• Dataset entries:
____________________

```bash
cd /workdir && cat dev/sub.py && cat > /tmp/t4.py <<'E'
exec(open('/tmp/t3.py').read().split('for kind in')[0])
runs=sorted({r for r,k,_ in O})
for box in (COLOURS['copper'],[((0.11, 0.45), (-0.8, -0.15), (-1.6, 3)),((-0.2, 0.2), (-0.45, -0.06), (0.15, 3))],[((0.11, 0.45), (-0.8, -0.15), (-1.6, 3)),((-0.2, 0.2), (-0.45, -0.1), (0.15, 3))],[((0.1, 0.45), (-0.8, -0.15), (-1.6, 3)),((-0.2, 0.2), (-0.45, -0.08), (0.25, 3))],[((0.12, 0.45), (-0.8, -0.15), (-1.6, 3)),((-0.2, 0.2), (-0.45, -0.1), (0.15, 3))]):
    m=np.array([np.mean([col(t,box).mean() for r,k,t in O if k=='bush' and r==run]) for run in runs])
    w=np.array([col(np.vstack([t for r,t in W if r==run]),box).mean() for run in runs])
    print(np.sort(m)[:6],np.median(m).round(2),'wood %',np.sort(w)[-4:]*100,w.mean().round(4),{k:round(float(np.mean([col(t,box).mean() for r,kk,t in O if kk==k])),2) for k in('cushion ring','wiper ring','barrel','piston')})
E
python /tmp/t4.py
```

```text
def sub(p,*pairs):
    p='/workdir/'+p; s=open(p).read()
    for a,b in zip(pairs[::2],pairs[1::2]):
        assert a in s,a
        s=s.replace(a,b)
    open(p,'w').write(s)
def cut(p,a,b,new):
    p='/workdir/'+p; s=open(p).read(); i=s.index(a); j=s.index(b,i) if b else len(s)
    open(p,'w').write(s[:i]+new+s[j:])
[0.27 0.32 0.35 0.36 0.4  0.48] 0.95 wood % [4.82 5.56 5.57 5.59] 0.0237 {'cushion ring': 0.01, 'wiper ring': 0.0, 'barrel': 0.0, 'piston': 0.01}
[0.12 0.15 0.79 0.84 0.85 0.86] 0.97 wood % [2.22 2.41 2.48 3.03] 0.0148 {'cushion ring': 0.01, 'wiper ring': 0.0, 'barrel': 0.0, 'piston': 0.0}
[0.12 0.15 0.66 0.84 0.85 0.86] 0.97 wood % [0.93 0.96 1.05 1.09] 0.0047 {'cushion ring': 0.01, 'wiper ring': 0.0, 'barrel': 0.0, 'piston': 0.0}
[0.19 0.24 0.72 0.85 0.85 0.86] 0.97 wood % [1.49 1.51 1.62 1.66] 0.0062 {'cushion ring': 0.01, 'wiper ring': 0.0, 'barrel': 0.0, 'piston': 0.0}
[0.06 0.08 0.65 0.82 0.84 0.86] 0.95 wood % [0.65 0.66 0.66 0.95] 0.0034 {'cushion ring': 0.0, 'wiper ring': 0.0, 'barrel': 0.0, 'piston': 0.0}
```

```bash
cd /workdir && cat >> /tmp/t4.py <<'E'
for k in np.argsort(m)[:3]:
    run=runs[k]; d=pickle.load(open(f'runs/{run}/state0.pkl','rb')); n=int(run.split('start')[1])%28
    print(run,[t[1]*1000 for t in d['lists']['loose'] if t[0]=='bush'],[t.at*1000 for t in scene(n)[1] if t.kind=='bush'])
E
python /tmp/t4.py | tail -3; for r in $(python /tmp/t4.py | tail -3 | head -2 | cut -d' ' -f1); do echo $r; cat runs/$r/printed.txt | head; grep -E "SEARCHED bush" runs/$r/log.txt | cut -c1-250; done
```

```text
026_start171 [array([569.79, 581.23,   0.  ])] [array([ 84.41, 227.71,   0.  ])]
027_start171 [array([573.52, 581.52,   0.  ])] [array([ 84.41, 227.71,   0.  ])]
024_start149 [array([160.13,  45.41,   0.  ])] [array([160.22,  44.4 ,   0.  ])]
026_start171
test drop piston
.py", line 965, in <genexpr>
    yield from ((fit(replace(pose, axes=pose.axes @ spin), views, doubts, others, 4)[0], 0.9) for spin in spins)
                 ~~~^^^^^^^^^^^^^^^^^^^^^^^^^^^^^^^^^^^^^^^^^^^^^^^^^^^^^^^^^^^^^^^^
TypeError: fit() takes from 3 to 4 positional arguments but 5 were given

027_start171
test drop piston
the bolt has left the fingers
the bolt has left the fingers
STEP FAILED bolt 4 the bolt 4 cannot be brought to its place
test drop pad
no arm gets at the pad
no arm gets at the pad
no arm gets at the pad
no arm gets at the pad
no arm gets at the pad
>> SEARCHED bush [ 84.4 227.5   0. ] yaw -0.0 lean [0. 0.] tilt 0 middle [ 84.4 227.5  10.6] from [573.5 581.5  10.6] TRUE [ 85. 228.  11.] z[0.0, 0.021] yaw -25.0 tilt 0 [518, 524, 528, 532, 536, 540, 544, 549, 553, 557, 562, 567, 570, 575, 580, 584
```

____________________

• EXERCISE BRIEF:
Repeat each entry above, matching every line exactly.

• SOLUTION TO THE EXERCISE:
```bash
cd /workdir && cat dev/sub.py && cat > /tmp/t4.py <<'E'
exec(open('/tmp/t3.py').read().split('for kind in')[0])
runs=sorted({r for r,k,_ in O})
for box in (COLOURS['copper'],[((0.11, 0.45), (-0.8, -0.15), (-1.6, 3)),((-0.2, 0.2), (-0.45, -0.06), (0.15, 3))],[((0.11, 0.45), (-0.8, -0.15), (-1.6, 3)),((-0.2, 0.2), (-0.45, -0.1), (0.15, 3))],[((0.1, 0.45), (-0.8, -0.15), (-1.6, 3)),((-0.2, 0.2), (-0.45, -0.08), (0.25, 3))],[((0.12, 0.45), (-0.8, -0.15), (-1.6, 3)),((-0.2, 0.2), (-0.45, -0.1), (0.15, 3))]):
    m=np.array([np.mean([col(t,box).mean() for r,k,t in O if k=='bush' and r==run]) for run in runs])
    w=np.array([col(np.vstack([t for r,t in W if r==run]),box).mean() for run in runs])
    print(np.sort(m)[:6],np.median(m).round(2),'wood %',np.sort(w)[-4:]*100,w.mean().round(4),{k:round(float(np.mean([col(t,box).mean() for r,kk,t in O if kk==k])),2) for k in('cushion ring','wiper ring','barrel','piston')})
E
python /tmp/t4.py
```

```text
def sub(p,*pairs):
    p='/workdir/'+p; s=open(p).read()
    for a,b in zip(pairs[::2],pairs[1::2]):
        assert a in s,a
        s=s.replace(a,b)
    open(p,'w').write(s)
def cut(p,a,b,new):
    p='/workdir/'+p; s=open(p).read(); i=s.index(a); j=s.index(b,i) if b else len(s)
    open(p,'w').write(s[:i]+new+s[j:])
[0.27 0.32 0.35 0.36 0.4  0.48] 0.95 wood % [4.82 5.56 5.57 5.59] 0.0237 {'cushion ring': 0.01, 'wiper ring': 0.0, 'barrel': 0.0, 'piston': 0.01}
[0.12 0.15 0.79 0.84 0.85 0.86] 0.97 wood % [2.22 2.41 2.48 3.03] 0.0148 {'cushion ring': 0.01, 'wiper ring': 0.0, 'barrel': 0.0, 'piston': 0.0}
[0.12 0.15 0.66 0.84 0.85 0.86] 0.97 wood % [0.93 0.96 1.05 1.09] 0.0047 {'cushion ring': 0.01, 'wiper ring': 0.0, 'barrel': 0.0, 'piston': 0.0}
[0.19 0.24 0.72 0.85 0.85 0.86] 0.97 wood % [1.49 1.51 1.62 1.66] 0.0062 {'cushion ring': 0.01, 'wiper ring': 0.0, 'barrel': 0.0, 'piston': 0.0}
[0.06 0.08 0.65 0.82 0.84 0.86] 0.95 wood % [0.65 0.66 0.66 0.95] 0.0034 {'cushion ring': 0.0, 'wiper ring': 0.0, 'barrel': 0.0, 'piston': 0.0}
```

```bash
cd /workdir && cat >> /tmp/t4.py <<'E'
for k in np.argsort(m)[:3]:
    run=runs[k]; d=pickle.load(open(f'runs/{run}/state0.pkl','rb')); n=int(run.split('start')[1])%28
    print(run,[t[1]*1000 for t in d['lists']['loose'] if t[0]=='bush'],[t.at*1000 for t in scene(n)[1] if t.kind=='bush'])
E
python /tmp/t4.py | tail -3; for r in $(python /tmp/t4.py | tail -3 | head -2 | cut -d' ' -f1); do echo $r; cat runs/$r/printed.txt | head; grep -E "SEARCHED bush" runs/$r/log.txt | cut -c1-250; done
```

```text
026_start171 [array([569.79, 581.23,   0.  ])] [array([ 84.41, 227.71,   0.  ])]
027_start171 [array([573.52, 581.52,   0.  ])] [array([ 84.41, 227.71,   0.  ])]
024_start149 [array([160.13,  45.41,   0.  ])] [array([160.22,  44.4 ,   0.  ])]
026_start171
test drop piston
.py", line 965, in <genexpr>
    yield from ((fit(replace(pose, axes=pose.axes @ spin), views, doubts, others, 4)[0], 0.9) for spin in spins)
                 ~~~^^^^^^^^^^^^^^^^^^^^^^^^^^^^^^^^^^^^^^^^^^^^^^^^^^^^^^^^^^^^^^^^
TypeError: fit() takes from 3 to 4 positional arguments but 5 were given

027_start171
test drop piston
the bolt has left the fingers
the bolt has left the fingers
STEP FAILED bolt 4 the bolt 4 cannot be brought to its place
test drop pad
no arm gets at the pad
no arm gets at the pad
no arm gets at the pad
no arm gets at the pad
no arm gets at the pad
>> SEARCHED bush [ 84.4 227.5   0. ] yaw -0.0 lean [0. 0.] tilt 0 middle [ 84.4 227.5  10.6] from [573.5 581.5  10.6] TRUE [ 85. 228.  11.] z[0.0, 0.021] yaw -25.0 tilt 0 [518, 524, 528, 532, 536, 540, 544, 549, 553, 557, 562, 567, 570, 575, 580, 584
```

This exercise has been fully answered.